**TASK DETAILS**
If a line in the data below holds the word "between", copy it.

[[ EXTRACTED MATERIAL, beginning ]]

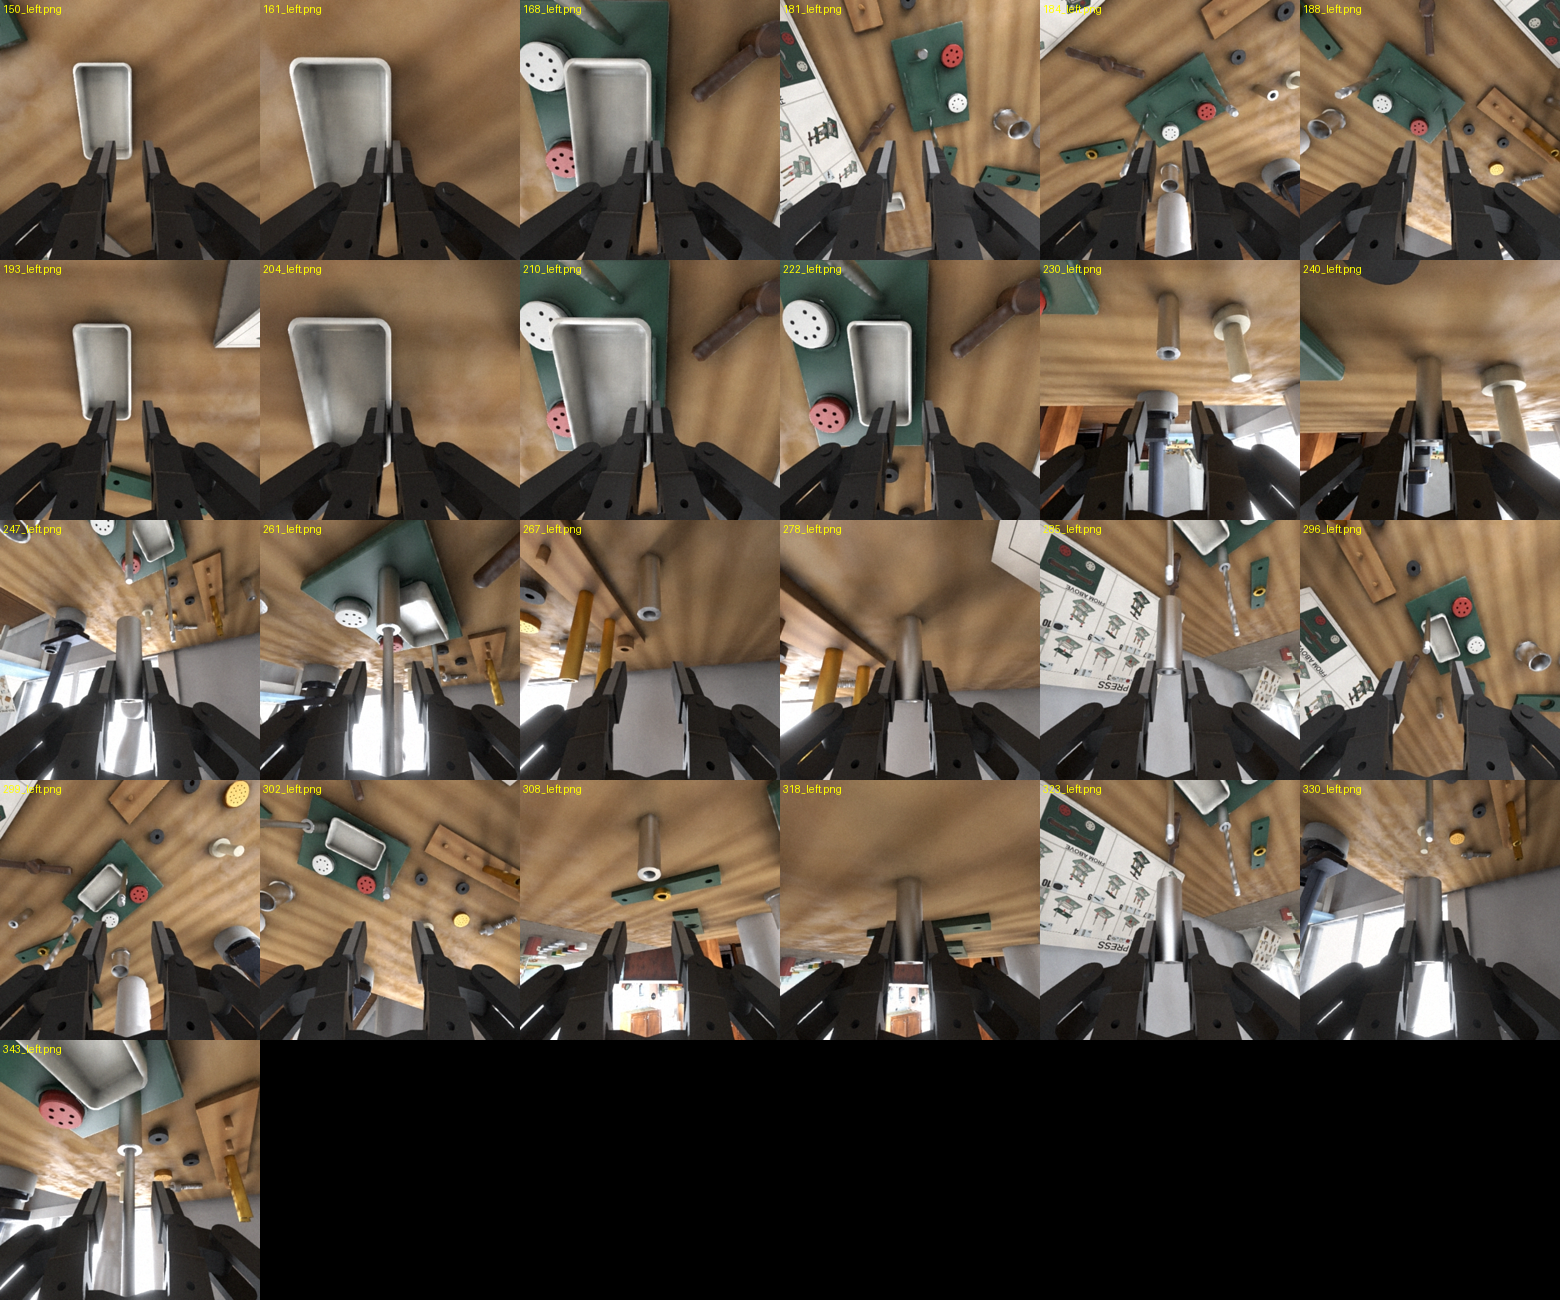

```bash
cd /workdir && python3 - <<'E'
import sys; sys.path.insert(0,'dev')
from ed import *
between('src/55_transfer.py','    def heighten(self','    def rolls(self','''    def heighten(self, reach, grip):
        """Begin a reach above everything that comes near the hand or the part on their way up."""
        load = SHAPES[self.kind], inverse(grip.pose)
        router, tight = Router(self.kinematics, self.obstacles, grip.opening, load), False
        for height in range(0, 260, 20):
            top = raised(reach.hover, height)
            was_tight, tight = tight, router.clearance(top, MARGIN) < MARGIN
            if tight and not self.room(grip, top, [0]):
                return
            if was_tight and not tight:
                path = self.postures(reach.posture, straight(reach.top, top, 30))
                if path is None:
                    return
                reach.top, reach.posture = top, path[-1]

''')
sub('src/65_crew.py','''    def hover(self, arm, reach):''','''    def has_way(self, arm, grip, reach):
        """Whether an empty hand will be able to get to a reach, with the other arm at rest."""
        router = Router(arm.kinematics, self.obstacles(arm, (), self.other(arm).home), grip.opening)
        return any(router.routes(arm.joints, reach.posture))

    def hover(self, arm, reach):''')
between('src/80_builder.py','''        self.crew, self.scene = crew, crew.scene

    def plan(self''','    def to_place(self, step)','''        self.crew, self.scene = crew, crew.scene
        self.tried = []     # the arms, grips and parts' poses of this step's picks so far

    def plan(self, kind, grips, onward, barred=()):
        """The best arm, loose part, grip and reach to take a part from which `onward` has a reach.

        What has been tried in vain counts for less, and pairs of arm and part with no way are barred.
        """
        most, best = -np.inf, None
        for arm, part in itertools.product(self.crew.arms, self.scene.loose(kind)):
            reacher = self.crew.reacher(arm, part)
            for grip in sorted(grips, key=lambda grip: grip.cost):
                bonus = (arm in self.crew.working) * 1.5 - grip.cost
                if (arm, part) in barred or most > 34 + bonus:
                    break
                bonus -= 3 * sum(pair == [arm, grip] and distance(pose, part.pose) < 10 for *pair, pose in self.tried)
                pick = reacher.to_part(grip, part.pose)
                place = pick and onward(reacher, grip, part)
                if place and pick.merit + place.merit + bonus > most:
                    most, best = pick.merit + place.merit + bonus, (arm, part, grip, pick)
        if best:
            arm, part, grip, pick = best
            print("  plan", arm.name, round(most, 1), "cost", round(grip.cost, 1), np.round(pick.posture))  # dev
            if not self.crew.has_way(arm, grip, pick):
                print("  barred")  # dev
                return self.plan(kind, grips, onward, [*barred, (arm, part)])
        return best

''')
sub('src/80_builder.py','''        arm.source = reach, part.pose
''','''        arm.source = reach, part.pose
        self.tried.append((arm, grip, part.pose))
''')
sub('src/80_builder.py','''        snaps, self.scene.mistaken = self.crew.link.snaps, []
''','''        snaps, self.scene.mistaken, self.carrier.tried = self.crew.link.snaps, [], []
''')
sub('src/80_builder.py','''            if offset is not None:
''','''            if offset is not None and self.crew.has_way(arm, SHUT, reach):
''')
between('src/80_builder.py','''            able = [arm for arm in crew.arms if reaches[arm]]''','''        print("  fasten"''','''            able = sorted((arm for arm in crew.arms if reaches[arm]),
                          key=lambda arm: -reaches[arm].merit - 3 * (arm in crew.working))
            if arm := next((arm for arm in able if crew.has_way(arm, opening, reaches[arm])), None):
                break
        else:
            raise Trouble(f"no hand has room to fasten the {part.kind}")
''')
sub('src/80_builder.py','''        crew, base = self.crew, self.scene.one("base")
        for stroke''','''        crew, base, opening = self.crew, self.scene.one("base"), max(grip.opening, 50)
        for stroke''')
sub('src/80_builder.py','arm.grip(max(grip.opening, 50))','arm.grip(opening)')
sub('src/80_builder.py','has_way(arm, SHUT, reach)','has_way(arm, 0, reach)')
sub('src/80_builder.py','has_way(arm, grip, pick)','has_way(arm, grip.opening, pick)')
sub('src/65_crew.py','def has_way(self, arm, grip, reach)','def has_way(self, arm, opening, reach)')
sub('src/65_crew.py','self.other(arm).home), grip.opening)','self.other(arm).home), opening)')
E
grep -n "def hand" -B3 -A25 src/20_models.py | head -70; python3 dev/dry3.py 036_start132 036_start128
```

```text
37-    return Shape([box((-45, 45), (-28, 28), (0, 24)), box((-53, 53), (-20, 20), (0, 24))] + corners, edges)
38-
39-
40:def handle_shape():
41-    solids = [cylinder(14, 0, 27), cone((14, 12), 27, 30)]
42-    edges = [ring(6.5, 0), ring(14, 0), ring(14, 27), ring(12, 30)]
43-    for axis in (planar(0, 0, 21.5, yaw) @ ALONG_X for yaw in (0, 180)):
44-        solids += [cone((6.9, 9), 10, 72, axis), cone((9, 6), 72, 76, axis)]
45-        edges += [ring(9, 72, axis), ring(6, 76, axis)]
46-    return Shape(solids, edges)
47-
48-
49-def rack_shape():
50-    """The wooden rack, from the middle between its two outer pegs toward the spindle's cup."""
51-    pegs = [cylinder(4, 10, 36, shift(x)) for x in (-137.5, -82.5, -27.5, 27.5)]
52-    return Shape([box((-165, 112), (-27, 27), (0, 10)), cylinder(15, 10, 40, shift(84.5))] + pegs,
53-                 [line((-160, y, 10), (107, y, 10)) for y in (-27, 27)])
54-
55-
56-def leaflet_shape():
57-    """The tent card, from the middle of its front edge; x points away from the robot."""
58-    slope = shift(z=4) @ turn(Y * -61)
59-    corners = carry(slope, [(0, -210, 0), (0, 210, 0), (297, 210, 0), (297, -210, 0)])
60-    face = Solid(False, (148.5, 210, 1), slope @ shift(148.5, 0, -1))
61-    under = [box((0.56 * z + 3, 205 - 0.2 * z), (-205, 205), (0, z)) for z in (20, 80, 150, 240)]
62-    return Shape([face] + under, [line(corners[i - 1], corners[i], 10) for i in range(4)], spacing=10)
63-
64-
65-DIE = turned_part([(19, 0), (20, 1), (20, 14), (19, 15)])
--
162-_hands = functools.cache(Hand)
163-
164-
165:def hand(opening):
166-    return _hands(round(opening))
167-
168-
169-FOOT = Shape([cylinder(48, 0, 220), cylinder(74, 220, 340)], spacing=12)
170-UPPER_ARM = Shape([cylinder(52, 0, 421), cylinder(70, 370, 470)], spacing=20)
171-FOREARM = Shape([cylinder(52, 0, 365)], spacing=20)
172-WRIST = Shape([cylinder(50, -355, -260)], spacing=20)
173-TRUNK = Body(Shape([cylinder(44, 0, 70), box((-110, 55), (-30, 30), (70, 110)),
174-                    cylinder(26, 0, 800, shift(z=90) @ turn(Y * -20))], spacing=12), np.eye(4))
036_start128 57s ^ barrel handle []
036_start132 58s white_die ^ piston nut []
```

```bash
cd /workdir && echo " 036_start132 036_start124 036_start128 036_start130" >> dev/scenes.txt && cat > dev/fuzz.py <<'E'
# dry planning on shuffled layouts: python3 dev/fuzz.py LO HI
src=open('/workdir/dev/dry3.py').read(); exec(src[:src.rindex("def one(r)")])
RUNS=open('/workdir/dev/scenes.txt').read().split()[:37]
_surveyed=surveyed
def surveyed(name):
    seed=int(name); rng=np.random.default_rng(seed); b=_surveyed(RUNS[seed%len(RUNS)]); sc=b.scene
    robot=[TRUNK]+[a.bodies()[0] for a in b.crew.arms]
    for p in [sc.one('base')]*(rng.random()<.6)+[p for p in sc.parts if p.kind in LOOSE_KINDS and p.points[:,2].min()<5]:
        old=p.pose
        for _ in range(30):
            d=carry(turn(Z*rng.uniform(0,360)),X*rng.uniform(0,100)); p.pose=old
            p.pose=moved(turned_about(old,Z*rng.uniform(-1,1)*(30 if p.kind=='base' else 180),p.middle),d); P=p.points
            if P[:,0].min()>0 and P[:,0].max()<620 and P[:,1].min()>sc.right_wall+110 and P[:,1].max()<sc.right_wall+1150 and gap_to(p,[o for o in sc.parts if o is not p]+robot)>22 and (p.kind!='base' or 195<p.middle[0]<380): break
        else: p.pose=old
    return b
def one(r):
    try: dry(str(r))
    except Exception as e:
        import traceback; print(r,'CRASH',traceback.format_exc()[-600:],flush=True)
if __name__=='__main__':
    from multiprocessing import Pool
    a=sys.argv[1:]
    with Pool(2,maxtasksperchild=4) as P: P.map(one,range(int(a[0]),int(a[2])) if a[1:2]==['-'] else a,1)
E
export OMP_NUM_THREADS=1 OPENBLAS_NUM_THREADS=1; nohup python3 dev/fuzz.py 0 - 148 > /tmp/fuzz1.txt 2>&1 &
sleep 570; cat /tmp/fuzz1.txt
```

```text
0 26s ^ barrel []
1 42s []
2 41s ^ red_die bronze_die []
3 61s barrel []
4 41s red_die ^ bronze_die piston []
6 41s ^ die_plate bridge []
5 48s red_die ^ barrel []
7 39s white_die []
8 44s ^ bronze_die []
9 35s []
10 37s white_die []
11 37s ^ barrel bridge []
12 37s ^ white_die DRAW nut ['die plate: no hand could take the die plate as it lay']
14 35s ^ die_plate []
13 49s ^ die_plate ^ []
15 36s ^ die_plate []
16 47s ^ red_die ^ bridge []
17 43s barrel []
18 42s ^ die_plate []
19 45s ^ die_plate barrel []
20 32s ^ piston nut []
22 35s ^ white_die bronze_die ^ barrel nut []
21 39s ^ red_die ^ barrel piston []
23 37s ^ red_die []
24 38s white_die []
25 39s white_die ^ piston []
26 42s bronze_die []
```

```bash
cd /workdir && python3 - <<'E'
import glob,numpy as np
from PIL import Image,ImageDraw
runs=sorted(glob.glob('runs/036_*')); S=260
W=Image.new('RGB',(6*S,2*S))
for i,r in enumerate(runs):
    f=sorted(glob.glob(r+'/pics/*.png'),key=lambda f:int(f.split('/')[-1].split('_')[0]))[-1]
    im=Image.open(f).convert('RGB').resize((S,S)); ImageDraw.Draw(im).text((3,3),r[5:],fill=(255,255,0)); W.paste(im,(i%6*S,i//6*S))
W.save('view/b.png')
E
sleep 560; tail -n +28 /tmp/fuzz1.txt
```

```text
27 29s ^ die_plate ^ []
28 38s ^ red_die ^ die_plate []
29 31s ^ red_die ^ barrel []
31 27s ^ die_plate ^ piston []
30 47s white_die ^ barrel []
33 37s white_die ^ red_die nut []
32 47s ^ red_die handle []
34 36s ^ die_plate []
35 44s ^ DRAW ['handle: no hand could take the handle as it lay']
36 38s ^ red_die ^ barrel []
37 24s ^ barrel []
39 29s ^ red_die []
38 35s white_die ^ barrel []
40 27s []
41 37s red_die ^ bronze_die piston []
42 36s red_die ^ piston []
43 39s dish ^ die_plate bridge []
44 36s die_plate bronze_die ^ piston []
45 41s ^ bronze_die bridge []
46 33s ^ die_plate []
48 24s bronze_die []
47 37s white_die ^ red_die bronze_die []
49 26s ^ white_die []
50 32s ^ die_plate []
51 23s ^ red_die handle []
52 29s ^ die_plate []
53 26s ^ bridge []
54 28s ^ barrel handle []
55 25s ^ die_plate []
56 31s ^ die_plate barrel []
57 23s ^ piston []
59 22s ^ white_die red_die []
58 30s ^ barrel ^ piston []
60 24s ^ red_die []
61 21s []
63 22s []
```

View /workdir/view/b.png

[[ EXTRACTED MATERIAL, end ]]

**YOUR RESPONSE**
between('src/55_transfer.py','    def heighten(self','    def rolls(self','''    def heighten(self, reach, grip):
between('src/80_builder.py','''        self.crew, self.scene = crew, crew.scene
between('src/80_builder.py','''            able = [arm for arm in crew.arms if reaches[arm]]''','''        print("  fasten"''','''            able = sorted((arm for arm in crew.arms if reaches[arm]),
50-    """The wooden rack, from the middle between its two outer pegs toward the spindle's cup."""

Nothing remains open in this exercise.